Read Midnight Snack and Other Fairy Tales Page 9


  That particular January afternoon, Bellow was sleeping, since Anton was behind the marble bar polishing the glasses, and I was sitting down in one of the comfy chairs near the archway by the windows that look down on the river and the Middle Bridge. Peter was across the river in Kleinbasel, “Little Basel”, at the Fischerstube pub-and-microbrewery, passing judgment on their weissbier, a beer brewed from wheat rather than barley. I was scribbling in my Filofax, crossing things off a slightly tattered to-do list—we don’t get to Basel as often as I wish we did—and going through the Basler Zeitung making notes on places to hit the next time.
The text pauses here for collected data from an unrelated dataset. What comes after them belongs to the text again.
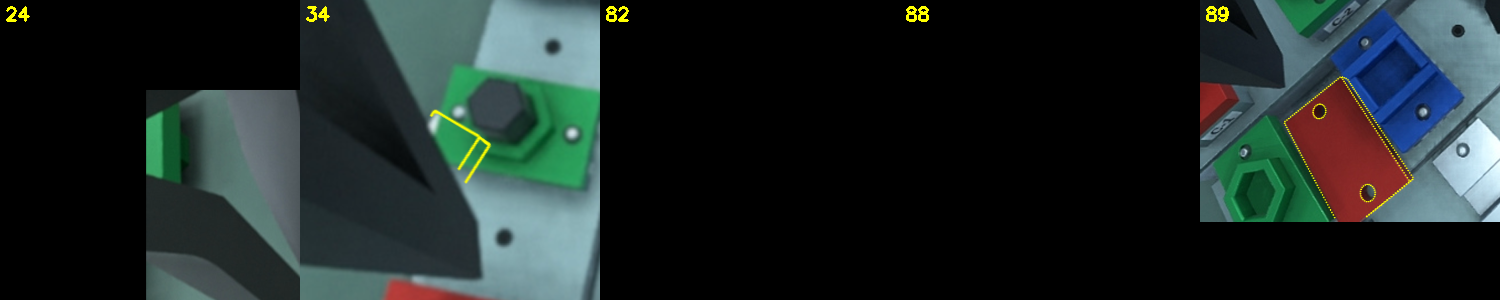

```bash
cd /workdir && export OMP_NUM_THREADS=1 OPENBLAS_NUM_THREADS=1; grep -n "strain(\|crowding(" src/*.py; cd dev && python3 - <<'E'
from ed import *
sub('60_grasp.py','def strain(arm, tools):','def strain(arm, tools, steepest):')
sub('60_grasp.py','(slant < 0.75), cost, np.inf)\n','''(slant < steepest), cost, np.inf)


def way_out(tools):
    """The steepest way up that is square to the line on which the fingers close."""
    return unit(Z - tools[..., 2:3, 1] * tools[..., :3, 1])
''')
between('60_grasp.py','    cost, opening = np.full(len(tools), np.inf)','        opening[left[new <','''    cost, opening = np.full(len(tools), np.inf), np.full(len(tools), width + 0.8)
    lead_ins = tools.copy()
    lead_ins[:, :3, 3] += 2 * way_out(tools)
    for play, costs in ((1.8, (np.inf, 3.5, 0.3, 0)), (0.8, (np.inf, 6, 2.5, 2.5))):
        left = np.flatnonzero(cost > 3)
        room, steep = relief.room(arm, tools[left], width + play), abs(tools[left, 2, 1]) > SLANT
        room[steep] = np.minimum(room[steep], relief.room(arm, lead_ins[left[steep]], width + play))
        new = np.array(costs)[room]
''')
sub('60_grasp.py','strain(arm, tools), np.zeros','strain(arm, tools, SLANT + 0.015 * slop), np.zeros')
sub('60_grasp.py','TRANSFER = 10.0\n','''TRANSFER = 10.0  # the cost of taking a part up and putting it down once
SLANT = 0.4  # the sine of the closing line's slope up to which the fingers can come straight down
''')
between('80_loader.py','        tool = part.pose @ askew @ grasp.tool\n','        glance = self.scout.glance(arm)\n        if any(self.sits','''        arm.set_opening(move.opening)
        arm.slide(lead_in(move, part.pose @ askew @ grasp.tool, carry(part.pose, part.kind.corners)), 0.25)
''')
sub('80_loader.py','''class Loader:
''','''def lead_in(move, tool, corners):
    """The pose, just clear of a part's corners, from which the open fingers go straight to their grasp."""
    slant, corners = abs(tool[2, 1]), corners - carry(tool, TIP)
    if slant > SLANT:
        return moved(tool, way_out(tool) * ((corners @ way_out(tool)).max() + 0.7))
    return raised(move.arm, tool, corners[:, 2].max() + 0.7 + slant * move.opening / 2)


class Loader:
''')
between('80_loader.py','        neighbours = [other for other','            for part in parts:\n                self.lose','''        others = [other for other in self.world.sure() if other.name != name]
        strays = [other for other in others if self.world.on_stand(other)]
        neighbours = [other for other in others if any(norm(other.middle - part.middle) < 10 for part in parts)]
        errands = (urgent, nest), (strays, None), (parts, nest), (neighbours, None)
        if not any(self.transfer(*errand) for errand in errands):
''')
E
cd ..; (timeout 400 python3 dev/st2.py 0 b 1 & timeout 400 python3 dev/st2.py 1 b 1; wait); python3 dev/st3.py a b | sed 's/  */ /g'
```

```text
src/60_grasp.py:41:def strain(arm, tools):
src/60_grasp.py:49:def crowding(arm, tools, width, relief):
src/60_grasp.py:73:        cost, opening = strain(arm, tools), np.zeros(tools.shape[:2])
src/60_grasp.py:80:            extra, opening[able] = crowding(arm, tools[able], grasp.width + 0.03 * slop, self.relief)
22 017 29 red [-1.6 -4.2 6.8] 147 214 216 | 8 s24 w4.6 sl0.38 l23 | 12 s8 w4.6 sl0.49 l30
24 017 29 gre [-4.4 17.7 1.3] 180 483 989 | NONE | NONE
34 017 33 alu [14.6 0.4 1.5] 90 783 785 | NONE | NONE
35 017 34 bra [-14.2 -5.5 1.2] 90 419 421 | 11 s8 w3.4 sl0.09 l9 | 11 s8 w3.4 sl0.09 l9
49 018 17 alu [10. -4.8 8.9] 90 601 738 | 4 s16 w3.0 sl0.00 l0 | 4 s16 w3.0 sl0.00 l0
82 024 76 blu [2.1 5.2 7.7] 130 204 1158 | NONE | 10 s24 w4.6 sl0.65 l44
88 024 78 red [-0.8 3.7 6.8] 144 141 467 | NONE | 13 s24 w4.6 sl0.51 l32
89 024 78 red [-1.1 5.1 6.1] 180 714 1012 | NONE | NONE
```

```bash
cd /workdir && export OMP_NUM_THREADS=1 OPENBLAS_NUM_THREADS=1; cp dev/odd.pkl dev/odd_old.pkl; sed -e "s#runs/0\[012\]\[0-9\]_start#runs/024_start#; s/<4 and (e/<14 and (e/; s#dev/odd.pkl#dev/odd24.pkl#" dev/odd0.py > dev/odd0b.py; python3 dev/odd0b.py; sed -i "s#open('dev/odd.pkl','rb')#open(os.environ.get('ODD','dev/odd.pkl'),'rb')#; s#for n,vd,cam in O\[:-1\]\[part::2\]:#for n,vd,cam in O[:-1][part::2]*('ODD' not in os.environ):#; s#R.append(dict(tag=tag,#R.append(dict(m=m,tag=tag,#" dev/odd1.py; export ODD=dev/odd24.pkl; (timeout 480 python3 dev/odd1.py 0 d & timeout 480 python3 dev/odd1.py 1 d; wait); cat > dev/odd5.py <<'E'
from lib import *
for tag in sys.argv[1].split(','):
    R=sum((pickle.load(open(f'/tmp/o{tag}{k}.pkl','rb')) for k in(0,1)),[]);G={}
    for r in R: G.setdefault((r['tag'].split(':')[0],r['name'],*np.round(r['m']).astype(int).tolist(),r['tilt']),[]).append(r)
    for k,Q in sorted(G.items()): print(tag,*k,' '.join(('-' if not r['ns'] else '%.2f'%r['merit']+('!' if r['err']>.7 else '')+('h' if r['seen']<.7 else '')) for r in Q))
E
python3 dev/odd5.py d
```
Every now and then I would glance up and out the window, checking the Mittlerebrücketo see if Peter might be coming along. I doubted I would see him for a while yet: P. believes in giving any new beer a fair trial, which tends to involve extended and careful deliberation, usually a couple of liters’ worth.

  After a while I finished with the Zeitung and looked up, and saw something on the Bridge: what seemed like a small crowd forming, on either side of the northbound lanes. There were what seemed to be people jumping around in the middle of the road—an odder sight than usual, when you’re in Switzerland, a country where even slightly chaotic behavior is something you don’t usually see except at Fasnacht, or just after the national football team has made it into the World Cup. The people jumping around were only a few, and they were oddly dressed—one mostly in green, it looked like: one in yellow and red: a third in red and orange, with some kind of large false head on. In fact, they all had false heads.

  “What’s that?” I said to Anton.

  He came down to the end of the bar, poured the last two decis of wine from the little pitcher into my glass, and only then looked out toward the window. “Oh,” he said, and smiled a little. “The Vogel Greif.”

  “Wie bitte?”

  “What’s today? The twenty-fourth? They’ll do it once more this month, and once the first week in February.”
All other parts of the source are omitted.